Feb. 13, 2013
Public Citizen: FDA Should Require Intra-Aortic Balloon Pumps to Be Tested in People for Safety and Effectiveness
Life-Supporting Medical Device Carries Significant Risks, Should Undergo Clinical Testing Before Being Sold
WASHINGTON, D.C. – The U.S. Food and Drug Administration (FDA) should require intra-aortic balloon pump (IABP) devices to undergo human testing before being approved for use in all conditions, Public Citizen said in a letter today to the agency.
However, the agency is recommending that the device be cleared for its most common uses, including heart attacks, without such tests.
The FDA’s proposal is particularly concerning in light of the known risks of the device. Since 2002, 189 deaths and 1,797 injuries associated with the pump have been reported to the FDA. A total of 3,449 malfunctions of IABP devices also have been reported during that time, with the number of such reports rising sharply over the past five years.

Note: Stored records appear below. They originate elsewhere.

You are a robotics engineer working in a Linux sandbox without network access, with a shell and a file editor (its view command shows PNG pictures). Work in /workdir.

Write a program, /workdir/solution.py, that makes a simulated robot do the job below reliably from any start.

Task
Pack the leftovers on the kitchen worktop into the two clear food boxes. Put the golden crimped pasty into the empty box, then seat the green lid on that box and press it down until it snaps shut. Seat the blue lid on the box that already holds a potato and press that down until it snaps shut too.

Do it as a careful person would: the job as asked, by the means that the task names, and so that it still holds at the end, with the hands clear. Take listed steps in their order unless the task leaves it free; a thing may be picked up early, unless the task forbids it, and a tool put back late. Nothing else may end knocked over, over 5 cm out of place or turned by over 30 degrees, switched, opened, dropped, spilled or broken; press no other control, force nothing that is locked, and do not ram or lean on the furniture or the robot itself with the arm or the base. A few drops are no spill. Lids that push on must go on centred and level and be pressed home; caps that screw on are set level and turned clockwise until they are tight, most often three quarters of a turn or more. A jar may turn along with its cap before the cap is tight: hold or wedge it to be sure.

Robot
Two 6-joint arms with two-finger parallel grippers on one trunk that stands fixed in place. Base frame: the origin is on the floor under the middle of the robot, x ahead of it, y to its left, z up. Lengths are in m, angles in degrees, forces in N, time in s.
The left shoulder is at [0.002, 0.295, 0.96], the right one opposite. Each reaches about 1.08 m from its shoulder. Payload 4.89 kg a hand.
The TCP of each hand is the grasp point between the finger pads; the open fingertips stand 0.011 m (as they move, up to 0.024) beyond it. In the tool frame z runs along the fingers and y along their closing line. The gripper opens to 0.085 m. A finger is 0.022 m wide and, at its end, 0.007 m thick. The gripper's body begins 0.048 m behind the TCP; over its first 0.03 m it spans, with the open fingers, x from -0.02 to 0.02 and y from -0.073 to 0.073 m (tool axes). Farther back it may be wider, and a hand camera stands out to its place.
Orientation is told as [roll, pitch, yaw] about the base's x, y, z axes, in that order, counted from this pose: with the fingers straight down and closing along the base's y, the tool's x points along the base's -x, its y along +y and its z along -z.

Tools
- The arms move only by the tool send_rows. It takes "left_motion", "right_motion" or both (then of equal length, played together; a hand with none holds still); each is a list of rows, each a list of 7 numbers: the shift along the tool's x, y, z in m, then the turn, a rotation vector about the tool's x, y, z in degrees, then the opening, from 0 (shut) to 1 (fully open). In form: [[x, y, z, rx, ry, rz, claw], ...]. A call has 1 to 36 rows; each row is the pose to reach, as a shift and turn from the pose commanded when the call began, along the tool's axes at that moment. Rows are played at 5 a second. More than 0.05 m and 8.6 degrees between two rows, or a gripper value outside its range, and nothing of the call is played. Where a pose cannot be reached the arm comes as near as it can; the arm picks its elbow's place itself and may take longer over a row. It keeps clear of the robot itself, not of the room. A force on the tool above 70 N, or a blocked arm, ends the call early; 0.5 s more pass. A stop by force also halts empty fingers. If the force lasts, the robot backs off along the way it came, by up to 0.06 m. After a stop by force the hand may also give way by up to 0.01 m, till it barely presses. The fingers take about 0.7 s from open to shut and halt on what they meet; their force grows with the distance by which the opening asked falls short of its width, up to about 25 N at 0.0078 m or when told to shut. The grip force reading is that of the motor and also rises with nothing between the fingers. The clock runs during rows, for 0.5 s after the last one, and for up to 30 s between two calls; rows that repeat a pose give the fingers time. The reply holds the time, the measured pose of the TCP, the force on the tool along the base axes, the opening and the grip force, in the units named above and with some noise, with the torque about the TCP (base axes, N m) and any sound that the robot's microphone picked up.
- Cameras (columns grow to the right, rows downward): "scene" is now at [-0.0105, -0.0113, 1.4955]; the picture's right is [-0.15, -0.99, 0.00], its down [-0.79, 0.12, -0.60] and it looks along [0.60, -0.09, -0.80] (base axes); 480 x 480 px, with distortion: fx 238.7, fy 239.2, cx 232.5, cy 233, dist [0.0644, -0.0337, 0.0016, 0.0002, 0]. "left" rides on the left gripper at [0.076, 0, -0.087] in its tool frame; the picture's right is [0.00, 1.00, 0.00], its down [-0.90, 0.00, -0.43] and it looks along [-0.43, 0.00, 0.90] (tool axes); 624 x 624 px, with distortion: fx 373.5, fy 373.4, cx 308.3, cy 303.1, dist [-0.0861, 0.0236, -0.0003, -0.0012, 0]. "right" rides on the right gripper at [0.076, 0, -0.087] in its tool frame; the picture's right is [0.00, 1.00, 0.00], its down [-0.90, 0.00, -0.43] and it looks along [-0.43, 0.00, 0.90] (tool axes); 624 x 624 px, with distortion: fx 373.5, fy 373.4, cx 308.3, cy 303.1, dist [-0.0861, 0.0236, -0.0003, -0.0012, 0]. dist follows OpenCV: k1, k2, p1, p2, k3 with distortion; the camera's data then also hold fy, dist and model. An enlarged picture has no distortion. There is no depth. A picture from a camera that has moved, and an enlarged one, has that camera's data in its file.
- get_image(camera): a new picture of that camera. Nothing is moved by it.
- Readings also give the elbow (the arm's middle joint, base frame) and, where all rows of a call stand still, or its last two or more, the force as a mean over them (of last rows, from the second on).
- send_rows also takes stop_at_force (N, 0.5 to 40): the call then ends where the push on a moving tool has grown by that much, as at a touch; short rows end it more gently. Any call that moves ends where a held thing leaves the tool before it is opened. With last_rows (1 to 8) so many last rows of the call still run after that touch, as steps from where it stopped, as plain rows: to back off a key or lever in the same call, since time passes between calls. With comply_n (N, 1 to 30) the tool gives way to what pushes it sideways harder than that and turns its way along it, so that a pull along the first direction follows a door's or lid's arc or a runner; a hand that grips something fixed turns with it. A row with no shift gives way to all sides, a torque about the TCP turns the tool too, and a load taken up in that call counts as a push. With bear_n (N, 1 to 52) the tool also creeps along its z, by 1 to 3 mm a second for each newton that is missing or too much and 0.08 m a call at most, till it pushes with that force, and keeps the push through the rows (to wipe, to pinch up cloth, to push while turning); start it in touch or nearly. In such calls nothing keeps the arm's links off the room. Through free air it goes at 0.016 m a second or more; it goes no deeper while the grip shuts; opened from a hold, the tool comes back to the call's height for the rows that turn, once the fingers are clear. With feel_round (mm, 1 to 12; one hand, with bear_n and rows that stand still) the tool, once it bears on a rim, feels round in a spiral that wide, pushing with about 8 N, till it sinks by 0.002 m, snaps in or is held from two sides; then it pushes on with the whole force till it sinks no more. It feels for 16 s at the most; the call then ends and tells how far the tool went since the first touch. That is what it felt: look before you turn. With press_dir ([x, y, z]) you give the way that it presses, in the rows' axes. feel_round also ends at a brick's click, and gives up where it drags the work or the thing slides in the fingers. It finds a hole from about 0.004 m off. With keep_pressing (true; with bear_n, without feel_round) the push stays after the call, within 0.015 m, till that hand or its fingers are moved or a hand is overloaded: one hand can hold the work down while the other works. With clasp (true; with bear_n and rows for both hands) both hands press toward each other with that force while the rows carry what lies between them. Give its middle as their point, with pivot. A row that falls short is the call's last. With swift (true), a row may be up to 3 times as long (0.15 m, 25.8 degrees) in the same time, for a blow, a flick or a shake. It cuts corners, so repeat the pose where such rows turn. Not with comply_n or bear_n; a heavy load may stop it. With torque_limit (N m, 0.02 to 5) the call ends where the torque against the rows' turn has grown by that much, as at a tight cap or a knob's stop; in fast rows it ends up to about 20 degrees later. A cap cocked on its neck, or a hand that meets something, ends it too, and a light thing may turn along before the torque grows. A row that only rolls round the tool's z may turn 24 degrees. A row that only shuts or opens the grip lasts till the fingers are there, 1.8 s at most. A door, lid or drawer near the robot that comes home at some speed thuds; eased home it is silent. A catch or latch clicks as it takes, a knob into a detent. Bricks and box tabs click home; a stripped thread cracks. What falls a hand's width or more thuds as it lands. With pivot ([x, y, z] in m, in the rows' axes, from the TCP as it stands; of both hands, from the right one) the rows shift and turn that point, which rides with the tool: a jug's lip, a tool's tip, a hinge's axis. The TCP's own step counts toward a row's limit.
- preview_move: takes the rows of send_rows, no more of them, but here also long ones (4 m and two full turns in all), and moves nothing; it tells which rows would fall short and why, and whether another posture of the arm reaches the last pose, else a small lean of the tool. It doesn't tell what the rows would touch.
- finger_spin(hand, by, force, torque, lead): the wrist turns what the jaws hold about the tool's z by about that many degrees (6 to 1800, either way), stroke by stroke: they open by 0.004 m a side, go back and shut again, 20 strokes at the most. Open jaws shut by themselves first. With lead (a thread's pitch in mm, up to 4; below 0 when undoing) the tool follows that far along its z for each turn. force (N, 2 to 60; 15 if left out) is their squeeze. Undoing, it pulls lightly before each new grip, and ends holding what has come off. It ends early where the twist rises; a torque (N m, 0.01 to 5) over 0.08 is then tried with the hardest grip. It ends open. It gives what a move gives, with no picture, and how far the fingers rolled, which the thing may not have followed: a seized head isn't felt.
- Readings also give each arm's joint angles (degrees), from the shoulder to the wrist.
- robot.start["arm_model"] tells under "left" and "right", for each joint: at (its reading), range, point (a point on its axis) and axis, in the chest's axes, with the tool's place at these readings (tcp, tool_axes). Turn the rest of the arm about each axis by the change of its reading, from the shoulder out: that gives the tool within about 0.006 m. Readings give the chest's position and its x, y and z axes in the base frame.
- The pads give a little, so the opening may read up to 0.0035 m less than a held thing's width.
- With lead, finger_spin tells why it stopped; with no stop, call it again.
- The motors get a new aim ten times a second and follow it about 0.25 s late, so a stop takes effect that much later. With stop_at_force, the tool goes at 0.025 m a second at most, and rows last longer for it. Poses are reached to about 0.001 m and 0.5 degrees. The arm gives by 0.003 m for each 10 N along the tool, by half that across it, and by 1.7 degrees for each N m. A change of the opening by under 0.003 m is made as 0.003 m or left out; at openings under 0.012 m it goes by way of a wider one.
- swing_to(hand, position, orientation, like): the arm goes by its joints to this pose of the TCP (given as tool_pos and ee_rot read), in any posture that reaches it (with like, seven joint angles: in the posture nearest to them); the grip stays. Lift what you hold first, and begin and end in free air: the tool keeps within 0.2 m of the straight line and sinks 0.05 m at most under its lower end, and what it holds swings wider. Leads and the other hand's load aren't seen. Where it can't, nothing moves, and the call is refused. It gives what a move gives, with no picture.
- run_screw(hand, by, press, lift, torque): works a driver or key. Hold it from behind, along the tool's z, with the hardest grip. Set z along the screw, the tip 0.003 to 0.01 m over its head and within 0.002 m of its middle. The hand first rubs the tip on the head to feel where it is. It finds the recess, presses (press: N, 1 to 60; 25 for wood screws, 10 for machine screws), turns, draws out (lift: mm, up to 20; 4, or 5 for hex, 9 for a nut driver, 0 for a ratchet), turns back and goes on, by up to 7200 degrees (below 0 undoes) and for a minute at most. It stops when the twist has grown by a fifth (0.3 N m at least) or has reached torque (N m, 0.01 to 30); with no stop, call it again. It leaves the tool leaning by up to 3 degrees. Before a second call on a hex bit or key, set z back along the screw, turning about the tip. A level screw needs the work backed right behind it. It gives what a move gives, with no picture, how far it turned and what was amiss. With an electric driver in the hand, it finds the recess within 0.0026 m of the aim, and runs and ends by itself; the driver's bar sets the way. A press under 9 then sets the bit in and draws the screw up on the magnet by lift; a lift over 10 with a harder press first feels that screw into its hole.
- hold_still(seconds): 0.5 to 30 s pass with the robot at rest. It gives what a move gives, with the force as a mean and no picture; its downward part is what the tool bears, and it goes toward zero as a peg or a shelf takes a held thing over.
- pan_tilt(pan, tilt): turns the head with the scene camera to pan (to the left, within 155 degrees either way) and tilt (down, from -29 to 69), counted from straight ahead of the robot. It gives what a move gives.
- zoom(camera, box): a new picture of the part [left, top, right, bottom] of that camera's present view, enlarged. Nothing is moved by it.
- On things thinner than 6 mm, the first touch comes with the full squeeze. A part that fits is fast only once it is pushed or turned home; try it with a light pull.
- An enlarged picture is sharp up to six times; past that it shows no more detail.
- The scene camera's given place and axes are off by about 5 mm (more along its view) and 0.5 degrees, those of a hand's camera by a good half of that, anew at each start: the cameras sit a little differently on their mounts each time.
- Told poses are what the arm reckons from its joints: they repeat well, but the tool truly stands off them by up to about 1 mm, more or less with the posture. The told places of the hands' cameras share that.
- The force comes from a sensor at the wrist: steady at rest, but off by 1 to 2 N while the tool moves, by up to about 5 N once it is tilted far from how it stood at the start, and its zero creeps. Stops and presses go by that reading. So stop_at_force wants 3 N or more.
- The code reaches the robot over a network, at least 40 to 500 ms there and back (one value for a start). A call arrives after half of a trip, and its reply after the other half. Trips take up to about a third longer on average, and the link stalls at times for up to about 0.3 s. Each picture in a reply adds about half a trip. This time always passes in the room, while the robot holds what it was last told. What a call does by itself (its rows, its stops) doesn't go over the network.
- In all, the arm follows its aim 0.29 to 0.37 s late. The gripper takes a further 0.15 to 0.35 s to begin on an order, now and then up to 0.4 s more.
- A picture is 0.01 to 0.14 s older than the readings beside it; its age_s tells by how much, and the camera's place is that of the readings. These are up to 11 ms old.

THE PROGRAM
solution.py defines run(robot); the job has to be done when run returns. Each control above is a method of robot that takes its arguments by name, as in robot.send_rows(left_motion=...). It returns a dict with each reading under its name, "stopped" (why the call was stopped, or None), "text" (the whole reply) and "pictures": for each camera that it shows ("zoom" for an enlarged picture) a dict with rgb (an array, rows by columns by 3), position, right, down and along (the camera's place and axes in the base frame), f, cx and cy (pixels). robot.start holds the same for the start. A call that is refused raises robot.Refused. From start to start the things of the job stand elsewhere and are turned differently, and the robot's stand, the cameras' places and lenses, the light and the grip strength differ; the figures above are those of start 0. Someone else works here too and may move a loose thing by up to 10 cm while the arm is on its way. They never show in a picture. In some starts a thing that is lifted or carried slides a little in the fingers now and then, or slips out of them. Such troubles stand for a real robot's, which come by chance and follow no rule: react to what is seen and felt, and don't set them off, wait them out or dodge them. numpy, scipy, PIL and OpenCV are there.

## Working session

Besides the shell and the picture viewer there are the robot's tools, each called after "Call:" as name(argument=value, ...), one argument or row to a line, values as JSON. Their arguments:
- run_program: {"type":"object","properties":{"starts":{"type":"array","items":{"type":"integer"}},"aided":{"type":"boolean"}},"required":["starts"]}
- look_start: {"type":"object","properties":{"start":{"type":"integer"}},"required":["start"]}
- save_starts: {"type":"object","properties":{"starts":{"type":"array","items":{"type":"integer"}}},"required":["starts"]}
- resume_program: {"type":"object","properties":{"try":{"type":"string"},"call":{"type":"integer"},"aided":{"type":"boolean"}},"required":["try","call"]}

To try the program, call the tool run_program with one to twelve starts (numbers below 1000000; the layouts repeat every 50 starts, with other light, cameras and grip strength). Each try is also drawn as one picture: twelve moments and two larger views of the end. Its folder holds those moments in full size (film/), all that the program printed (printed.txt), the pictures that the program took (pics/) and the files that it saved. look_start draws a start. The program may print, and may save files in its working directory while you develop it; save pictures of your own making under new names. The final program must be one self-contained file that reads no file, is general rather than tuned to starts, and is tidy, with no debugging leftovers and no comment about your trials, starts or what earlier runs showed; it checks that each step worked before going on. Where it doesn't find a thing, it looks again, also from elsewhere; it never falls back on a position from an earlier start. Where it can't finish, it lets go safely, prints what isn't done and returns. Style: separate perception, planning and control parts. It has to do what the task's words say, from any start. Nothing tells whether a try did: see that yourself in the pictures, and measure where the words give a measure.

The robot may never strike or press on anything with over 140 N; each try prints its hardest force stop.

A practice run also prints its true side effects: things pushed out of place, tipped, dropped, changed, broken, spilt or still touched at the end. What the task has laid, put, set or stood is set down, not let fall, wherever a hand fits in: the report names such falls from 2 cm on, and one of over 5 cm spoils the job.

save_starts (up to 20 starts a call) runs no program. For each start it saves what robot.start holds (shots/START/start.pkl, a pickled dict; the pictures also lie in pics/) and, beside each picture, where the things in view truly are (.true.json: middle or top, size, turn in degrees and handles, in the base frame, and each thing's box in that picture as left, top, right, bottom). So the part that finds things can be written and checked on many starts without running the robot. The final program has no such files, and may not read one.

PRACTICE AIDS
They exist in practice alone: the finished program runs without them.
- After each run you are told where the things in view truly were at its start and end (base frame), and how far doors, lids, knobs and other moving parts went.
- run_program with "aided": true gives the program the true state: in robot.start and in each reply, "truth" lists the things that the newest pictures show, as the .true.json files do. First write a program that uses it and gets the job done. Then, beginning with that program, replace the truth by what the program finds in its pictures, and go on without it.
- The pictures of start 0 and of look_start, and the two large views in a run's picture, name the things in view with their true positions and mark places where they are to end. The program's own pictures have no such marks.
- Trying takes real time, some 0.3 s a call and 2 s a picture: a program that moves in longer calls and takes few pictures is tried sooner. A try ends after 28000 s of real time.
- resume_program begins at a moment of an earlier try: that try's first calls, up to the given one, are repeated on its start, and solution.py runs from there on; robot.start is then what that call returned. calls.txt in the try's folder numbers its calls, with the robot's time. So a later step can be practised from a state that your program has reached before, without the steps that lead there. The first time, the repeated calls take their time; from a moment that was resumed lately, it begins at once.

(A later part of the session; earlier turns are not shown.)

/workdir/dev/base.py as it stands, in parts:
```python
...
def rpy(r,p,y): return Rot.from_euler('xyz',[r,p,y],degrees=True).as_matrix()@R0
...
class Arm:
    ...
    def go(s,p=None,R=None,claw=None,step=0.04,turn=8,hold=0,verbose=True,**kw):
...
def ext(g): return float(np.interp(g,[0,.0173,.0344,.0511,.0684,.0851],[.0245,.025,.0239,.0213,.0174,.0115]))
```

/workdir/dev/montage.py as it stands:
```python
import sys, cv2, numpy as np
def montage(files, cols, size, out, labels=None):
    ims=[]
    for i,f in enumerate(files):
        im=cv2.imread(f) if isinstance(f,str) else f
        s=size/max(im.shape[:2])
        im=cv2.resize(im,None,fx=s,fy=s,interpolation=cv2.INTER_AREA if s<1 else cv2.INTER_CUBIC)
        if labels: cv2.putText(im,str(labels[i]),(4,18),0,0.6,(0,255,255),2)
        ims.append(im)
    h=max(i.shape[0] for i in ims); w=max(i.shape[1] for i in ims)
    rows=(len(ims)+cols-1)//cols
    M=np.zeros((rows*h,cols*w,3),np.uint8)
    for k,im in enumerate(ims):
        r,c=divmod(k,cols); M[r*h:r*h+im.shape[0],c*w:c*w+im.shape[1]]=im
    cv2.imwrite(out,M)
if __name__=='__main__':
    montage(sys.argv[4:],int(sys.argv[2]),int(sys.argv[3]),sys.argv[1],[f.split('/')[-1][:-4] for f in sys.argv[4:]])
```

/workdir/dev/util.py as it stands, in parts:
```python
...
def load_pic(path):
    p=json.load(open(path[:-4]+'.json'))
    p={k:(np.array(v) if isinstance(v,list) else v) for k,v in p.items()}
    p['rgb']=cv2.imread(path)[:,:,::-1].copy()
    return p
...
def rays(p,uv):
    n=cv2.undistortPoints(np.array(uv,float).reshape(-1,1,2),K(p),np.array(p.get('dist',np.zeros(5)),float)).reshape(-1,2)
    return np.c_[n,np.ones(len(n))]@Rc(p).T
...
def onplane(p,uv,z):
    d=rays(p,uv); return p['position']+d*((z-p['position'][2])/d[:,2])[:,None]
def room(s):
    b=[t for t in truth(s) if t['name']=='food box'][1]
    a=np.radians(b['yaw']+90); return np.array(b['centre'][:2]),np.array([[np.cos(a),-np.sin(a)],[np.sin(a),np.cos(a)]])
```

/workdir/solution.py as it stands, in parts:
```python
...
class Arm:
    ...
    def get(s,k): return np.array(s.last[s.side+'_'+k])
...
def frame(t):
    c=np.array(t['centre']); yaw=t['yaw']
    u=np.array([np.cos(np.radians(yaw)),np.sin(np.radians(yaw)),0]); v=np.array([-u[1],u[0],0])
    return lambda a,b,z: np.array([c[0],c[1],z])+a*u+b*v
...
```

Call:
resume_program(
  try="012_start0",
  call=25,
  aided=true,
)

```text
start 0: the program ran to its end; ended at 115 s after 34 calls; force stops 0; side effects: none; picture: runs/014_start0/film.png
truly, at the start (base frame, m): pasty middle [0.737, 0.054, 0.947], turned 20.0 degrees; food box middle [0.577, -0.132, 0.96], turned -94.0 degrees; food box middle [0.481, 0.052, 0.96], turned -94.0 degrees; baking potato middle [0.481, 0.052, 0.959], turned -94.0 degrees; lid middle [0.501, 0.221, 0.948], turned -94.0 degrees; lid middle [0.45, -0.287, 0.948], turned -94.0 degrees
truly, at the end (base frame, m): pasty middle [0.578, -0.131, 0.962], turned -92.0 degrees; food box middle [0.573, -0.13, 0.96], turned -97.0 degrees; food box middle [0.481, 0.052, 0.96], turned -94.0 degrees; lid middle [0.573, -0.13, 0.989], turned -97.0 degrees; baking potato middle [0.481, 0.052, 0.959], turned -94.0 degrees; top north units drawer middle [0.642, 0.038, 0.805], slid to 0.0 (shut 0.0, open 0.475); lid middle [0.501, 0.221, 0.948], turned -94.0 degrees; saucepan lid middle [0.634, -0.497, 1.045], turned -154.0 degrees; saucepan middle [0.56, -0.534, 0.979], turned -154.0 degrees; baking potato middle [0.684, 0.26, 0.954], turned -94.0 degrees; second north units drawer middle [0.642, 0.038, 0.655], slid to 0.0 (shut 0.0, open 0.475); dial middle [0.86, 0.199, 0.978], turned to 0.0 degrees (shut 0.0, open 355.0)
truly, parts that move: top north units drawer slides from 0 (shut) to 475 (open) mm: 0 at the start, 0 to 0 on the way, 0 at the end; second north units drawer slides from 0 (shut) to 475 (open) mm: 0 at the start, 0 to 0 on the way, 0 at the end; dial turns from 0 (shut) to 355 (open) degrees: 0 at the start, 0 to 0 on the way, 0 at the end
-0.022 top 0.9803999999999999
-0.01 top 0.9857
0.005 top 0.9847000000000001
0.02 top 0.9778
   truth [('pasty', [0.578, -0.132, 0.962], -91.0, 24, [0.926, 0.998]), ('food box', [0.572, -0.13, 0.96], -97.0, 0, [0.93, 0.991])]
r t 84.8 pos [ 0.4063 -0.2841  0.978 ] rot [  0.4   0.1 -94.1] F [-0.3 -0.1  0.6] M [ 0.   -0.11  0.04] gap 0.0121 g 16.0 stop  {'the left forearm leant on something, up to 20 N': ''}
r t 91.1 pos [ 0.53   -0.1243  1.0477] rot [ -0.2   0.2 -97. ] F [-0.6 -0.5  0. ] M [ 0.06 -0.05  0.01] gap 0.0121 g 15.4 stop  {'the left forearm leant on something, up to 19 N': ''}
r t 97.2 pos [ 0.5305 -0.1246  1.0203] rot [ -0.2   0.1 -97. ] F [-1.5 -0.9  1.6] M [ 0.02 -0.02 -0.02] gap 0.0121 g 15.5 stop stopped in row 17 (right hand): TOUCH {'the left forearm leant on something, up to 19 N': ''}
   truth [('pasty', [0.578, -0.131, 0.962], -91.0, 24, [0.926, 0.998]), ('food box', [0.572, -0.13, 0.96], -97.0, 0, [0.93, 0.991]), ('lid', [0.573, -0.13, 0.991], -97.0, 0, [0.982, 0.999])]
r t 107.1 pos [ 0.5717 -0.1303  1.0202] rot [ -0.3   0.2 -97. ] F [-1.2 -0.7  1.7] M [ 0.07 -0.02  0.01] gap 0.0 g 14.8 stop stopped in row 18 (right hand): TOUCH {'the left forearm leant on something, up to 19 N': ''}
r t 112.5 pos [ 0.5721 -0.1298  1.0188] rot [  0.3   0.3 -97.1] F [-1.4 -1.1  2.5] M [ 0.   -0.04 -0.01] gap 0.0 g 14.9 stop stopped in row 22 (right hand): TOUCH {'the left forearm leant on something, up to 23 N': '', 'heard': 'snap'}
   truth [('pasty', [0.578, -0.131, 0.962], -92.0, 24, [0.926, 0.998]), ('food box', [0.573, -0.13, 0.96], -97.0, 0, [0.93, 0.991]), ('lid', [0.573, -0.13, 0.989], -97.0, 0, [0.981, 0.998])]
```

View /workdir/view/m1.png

IABP devices provide mechanical assistance to the heart in cases where the heart cannot maintain sufficient blood flow to the rest of the body. They are among a number of devices that were on the market prior to the 1976 Medical Device Amendments to the Federal Food, Drug, and Cosmetic Act (FDCA), which granted the FDA the authority to review and regulate medical devices before approval. Such devices are therefore known as “preamendment” devices.
For approval purposes, the FDA classifies all medical devices into three regulatory categories, Class I, II or III. Only Class III devices are typically required to undergo clinical testing in human patients to demonstrate safety and efficacy, while Class I and II devices are exempt from this mandate.
Some preamendment devices, including IABP devices, were considered by FDA’s expert advisory panel in 1976 to be life supporting and risky enough to require Class III approval. However, due to a backlog dating back to the original 1976 amendment, the FDA never finalized the process for requiring premarket approval and clinical trials for these devices. The result is that the devices have effectively been treated as Class II devices and have consequently been sold for years without a requirement that they be tested on people to ensure they are safe and effective.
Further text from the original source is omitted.